Evasion
![]()
Dans le quartier colonial de Santa Teresa, loin de l’agitation de Copacabana et d’Ipanema, la Casa Mama Ruisa offre les charmes d’un hôtel particulier avec vue sur le fameux « pain de sucre ».
Accessible en à peine une nuit d’avion, Rio mérite d’être visitée régulièrement, et pas nécessairement du Nouvel An au Carnaval, quand les plages de Copacabana et d’Ipanema sont noires de monde. Deux nouveaux bâtiments d’importance y sont à découvrir : celui de la Cidade da musica signé Christian de Portzamparc, et celui de la fondation Daros d’art contemporain sud-américain imaginé par Paulo Mendes da Rocha, un des derniers représentants des modernistes brésiliens.

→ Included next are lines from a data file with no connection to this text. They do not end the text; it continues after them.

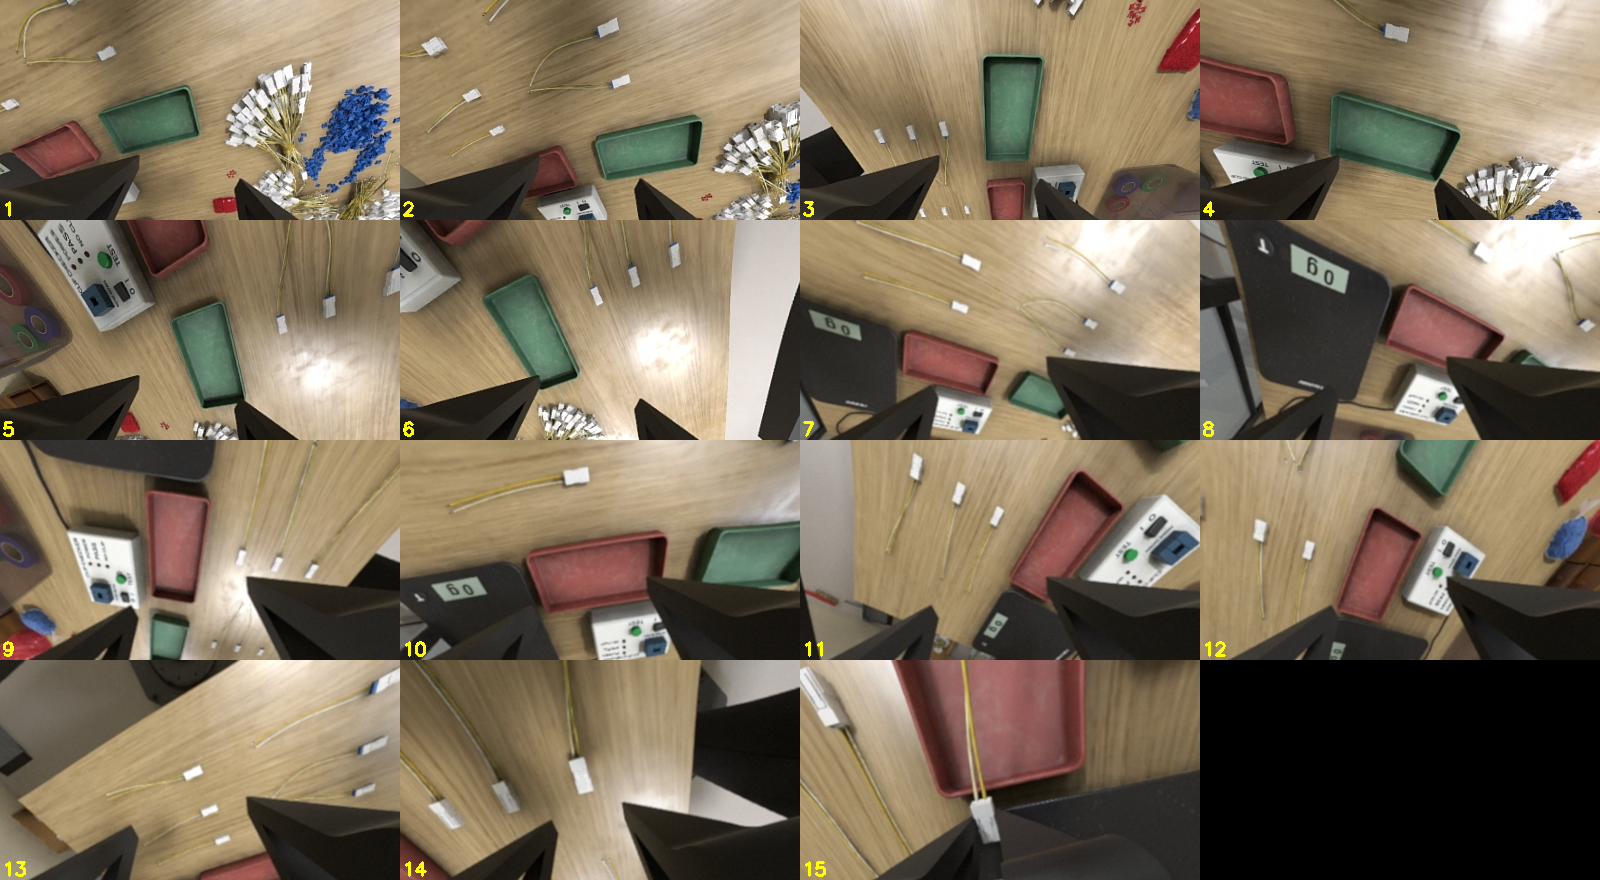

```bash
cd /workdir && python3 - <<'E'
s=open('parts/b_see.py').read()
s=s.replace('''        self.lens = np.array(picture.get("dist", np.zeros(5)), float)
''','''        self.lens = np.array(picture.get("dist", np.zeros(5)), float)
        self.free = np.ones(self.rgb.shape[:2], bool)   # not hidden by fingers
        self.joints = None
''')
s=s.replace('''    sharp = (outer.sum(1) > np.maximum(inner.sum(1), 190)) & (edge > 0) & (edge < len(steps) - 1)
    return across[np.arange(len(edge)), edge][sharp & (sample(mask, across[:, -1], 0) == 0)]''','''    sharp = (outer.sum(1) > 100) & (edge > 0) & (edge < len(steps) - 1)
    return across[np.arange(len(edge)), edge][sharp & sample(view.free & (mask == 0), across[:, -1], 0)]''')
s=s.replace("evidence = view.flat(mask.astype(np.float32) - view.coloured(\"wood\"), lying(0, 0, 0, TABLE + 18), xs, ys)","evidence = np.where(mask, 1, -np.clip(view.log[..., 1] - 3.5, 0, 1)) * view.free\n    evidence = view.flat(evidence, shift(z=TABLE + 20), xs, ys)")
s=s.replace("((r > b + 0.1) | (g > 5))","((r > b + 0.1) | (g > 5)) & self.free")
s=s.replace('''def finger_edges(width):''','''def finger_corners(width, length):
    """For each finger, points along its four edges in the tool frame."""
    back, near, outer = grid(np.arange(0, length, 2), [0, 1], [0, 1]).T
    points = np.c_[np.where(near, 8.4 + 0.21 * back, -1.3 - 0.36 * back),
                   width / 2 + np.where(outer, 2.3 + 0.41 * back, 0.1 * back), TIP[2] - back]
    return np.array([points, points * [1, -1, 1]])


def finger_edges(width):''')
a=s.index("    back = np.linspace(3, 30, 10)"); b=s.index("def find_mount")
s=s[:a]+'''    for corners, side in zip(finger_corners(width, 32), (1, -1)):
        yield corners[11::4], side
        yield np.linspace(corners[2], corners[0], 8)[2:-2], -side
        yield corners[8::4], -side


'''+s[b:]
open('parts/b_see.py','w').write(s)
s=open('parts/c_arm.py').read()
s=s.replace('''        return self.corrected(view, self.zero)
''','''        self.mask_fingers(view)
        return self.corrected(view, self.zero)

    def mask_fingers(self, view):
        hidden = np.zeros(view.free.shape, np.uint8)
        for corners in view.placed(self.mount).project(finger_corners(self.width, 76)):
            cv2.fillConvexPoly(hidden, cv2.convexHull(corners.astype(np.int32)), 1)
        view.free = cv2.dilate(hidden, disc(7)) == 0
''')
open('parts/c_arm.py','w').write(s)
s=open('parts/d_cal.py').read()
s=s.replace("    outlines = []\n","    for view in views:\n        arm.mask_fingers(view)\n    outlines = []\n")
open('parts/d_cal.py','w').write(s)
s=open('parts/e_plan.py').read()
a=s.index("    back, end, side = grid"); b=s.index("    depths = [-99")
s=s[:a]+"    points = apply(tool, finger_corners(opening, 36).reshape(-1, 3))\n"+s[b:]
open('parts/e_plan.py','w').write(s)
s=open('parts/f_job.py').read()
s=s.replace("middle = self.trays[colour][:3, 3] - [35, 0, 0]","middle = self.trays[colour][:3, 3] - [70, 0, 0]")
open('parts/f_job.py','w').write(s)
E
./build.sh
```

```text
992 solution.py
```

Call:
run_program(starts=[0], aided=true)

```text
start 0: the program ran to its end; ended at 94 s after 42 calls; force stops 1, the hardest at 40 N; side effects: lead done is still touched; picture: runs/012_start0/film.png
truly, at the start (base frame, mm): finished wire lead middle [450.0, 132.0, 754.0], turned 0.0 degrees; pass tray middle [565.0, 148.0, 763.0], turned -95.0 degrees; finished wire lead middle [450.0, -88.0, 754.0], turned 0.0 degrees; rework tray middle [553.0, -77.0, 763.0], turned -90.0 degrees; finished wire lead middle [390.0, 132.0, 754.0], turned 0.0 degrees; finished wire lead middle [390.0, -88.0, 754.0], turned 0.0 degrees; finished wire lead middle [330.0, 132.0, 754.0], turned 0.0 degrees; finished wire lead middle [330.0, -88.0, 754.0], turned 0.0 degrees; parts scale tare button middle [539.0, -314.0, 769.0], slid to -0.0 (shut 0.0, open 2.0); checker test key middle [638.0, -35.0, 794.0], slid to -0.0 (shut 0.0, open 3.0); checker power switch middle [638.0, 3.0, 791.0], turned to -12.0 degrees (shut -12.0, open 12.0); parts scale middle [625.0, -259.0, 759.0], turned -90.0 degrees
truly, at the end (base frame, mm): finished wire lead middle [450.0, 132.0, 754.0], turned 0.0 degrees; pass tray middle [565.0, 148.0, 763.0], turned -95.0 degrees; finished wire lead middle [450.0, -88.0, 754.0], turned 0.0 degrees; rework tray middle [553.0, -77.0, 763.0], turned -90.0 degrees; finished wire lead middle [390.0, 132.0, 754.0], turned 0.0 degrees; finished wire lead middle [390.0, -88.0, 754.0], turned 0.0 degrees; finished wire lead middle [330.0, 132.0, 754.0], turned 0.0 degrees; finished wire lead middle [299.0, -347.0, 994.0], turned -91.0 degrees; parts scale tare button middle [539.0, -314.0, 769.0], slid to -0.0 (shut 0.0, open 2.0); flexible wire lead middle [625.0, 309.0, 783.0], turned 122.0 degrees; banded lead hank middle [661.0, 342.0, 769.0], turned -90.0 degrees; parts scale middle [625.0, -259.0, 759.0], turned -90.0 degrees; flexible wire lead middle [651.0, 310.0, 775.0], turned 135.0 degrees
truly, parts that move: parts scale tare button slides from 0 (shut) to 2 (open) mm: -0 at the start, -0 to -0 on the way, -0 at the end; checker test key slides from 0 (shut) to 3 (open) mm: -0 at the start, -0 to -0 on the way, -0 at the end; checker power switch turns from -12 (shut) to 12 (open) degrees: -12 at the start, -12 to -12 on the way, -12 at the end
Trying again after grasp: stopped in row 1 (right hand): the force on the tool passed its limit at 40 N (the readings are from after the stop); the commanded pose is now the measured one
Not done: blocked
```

A qui déteste l’agitation du front de mer, on ne saurait trop recommander de dormir à la Casa Mama Ruisa, un hôtel particulier où habitait l’ancien préfet de Rio, et redécoré par Nanda Esker, collaboratrice du même de Portzamparc. Avec ses sept chambres et suites à thème (Colette, Cocteau, Joséphine Baker, Carmen Miranda) dont les terrasses offrent une vue imprenable sur la baie de Botafogo et le fameux « pain de sucre », la Casa Mama Ruisa s’impose comme le meilleur hôtel de charme de la ville. Il suffit de sauter dans le tramway sillonnant la colline pour croiser les fantômes de Sarah Bernhart et Isadora Duncan, ou encore des carmélites dont le couvent donna son nom à ce quartier à l’architecture coloniale. Dans la journée, ce « petit Montmartre » offre d’innombrables ateliers d’artistes, des restaurants et bars d’un autre âge où s’oublier avant de rentrer admirer le coucher de soleil au bord de la piscine du Mama Ruisa en sirotant un cocktail. Le soir, le quartier chaud de Lapa fréquenté par les brésiliens comme les clubs d’Ipanema sont à quelques minutes de taxi. C’est le moment d’en profiter.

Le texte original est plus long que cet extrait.